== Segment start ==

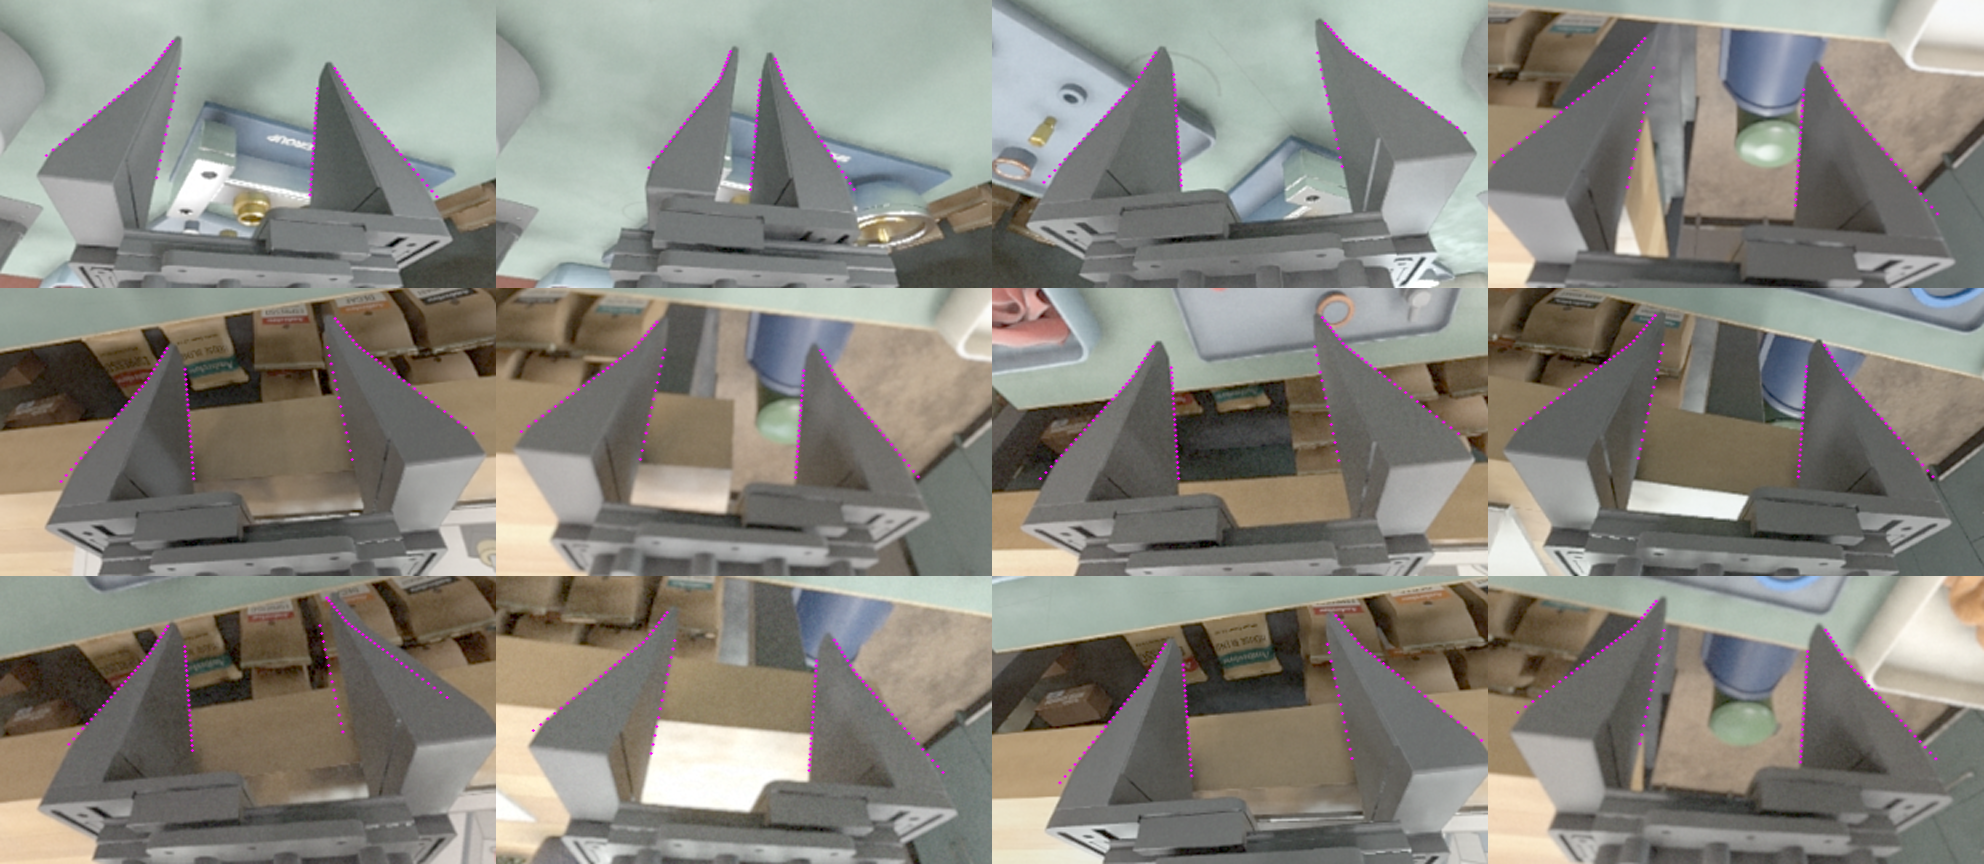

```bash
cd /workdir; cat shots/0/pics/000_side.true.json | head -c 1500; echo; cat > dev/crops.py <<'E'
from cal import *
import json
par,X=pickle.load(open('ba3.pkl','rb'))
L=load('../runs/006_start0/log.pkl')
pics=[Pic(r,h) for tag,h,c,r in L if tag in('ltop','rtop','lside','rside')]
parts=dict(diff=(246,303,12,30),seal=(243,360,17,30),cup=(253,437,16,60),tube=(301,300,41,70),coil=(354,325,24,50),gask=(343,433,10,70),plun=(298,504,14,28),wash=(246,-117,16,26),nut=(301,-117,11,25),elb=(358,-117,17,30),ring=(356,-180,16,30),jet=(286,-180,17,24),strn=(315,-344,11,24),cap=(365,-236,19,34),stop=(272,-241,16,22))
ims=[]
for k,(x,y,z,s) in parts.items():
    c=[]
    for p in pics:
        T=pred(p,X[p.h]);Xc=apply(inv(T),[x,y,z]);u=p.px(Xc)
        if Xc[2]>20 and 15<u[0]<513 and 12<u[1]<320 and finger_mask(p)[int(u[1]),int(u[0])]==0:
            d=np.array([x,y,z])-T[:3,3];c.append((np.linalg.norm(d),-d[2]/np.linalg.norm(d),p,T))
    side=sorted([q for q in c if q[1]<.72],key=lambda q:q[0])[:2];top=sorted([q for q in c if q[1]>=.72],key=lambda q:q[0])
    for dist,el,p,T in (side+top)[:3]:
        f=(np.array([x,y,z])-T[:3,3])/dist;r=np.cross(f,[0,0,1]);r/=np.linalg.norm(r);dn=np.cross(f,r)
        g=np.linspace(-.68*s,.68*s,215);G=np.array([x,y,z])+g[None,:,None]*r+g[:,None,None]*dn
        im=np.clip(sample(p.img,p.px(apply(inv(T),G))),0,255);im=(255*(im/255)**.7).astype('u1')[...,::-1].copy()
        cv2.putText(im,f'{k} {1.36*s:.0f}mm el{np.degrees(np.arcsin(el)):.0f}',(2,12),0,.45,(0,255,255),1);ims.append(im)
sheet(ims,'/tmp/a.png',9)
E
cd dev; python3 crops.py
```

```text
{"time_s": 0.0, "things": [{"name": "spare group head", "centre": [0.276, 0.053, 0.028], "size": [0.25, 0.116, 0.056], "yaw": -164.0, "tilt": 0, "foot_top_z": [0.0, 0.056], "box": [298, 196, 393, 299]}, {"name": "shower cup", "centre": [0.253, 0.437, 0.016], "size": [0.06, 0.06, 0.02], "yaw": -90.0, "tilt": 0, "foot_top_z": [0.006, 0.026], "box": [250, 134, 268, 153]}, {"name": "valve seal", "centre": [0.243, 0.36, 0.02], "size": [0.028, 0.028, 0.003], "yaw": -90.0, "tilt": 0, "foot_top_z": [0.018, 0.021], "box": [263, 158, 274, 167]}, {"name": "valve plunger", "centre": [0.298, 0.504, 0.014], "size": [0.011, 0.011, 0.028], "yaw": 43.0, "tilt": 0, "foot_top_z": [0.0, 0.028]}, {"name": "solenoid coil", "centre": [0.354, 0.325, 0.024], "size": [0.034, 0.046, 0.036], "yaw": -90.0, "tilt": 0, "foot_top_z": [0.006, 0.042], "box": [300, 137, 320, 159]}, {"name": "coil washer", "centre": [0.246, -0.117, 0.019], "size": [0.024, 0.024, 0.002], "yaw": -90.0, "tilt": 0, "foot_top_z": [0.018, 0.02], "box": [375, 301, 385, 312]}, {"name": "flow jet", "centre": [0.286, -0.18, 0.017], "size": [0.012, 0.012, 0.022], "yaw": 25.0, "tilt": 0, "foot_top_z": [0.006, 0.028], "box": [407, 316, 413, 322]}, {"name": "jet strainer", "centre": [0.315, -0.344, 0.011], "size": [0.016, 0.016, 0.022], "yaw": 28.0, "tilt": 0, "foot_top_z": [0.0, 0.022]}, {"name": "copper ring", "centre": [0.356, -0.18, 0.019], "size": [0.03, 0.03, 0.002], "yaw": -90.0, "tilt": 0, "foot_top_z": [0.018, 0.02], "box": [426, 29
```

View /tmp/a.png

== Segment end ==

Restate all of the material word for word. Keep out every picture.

```bash
cd /workdir; cat shots/0/pics/000_side.true.json | head -c 1500; echo; cat > dev/crops.py <<'E'
from cal import *
import json
par,X=pickle.load(open('ba3.pkl','rb'))
L=load('../runs/006_start0/log.pkl')
pics=[Pic(r,h) for tag,h,c,r in L if tag in('ltop','rtop','lside','rside')]
parts=dict(diff=(246,303,12,30),seal=(243,360,17,30),cup=(253,437,16,60),tube=(301,300,41,70),coil=(354,325,24,50),gask=(343,433,10,70),plun=(298,504,14,28),wash=(246,-117,16,26),nut=(301,-117,11,25),elb=(358,-117,17,30),ring=(356,-180,16,30),jet=(286,-180,17,24),strn=(315,-344,11,24),cap=(365,-236,19,34),stop=(272,-241,16,22))
ims=[]
for k,(x,y,z,s) in parts.items():
    c=[]
    for p in pics:
        T=pred(p,X[p.h]);Xc=apply(inv(T),[x,y,z]);u=p.px(Xc)
        if Xc[2]>20 and 15<u[0]<513 and 12<u[1]<320 and finger_mask(p)[int(u[1]),int(u[0])]==0:
            d=np.array([x,y,z])-T[:3,3];c.append((np.linalg.norm(d),-d[2]/np.linalg.norm(d),p,T))
    side=sorted([q for q in c if q[1]<.72],key=lambda q:q[0])[:2];top=sorted([q for q in c if q[1]>=.72],key=lambda q:q[0])
    for dist,el,p,T in (side+top)[:3]:
        f=(np.array([x,y,z])-T[:3,3])/dist;r=np.cross(f,[0,0,1]);r/=np.linalg.norm(r);dn=np.cross(f,r)
        g=np.linspace(-.68*s,.68*s,215);G=np.array([x,y,z])+g[None,:,None]*r+g[:,None,None]*dn
        im=np.clip(sample(p.img,p.px(apply(inv(T),G))),0,255);im=(255*(im/255)**.7).astype('u1')[...,::-1].copy()
        cv2.putText(im,f'{k} {1.36*s:.0f}mm el{np.degrees(np.arcsin(el)):.0f}',(2,12),0,.45,(0,255,255),1);ims.append(im)
sheet(ims,'/tmp/a.png',9)
E
cd dev; python3 crops.py
```

```text
{"time_s": 0.0, "things": [{"name": "spare group head", "centre": [0.276, 0.053, 0.028], "size": [0.25, 0.116, 0.056], "yaw": -164.0, "tilt": 0, "foot_top_z": [0.0, 0.056], "box": [298, 196, 393, 299]}, {"name": "shower cup", "centre": [0.253, 0.437, 0.016], "size": [0.06, 0.06, 0.02], "yaw": -90.0, "tilt": 0, "foot_top_z": [0.006, 0.026], "box": [250, 134, 268, 153]}, {"name": "valve seal", "centre": [0.243, 0.36, 0.02], "size": [0.028, 0.028, 0.003], "yaw": -90.0, "tilt": 0, "foot_top_z": [0.018, 0.021], "box": [263, 158, 274, 167]}, {"name": "valve plunger", "centre": [0.298, 0.504, 0.014], "size": [0.011, 0.011, 0.028], "yaw": 43.0, "tilt": 0, "foot_top_z": [0.0, 0.028]}, {"name": "solenoid coil", "centre": [0.354, 0.325, 0.024], "size": [0.034, 0.046, 0.036], "yaw": -90.0, "tilt": 0, "foot_top_z": [0.006, 0.042], "box": [300, 137, 320, 159]}, {"name": "coil washer", "centre": [0.246, -0.117, 0.019], "size": [0.024, 0.024, 0.002], "yaw": -90.0, "tilt": 0, "foot_top_z": [0.018, 0.02], "box": [375, 301, 385, 312]}, {"name": "flow jet", "centre": [0.286, -0.18, 0.017], "size": [0.012, 0.012, 0.022], "yaw": 25.0, "tilt": 0, "foot_top_z": [0.006, 0.028], "box": [407, 316, 413, 322]}, {"name": "jet strainer", "centre": [0.315, -0.344, 0.011], "size": [0.016, 0.016, 0.022], "yaw": 28.0, "tilt": 0, "foot_top_z": [0.0, 0.022]}, {"name": "copper ring", "centre": [0.356, -0.18, 0.019], "size": [0.03, 0.03, 0.002], "yaw": -90.0, "tilt": 0, "foot_top_z": [0.018, 0.02], "box": [426, 29
```

View /tmp/a.png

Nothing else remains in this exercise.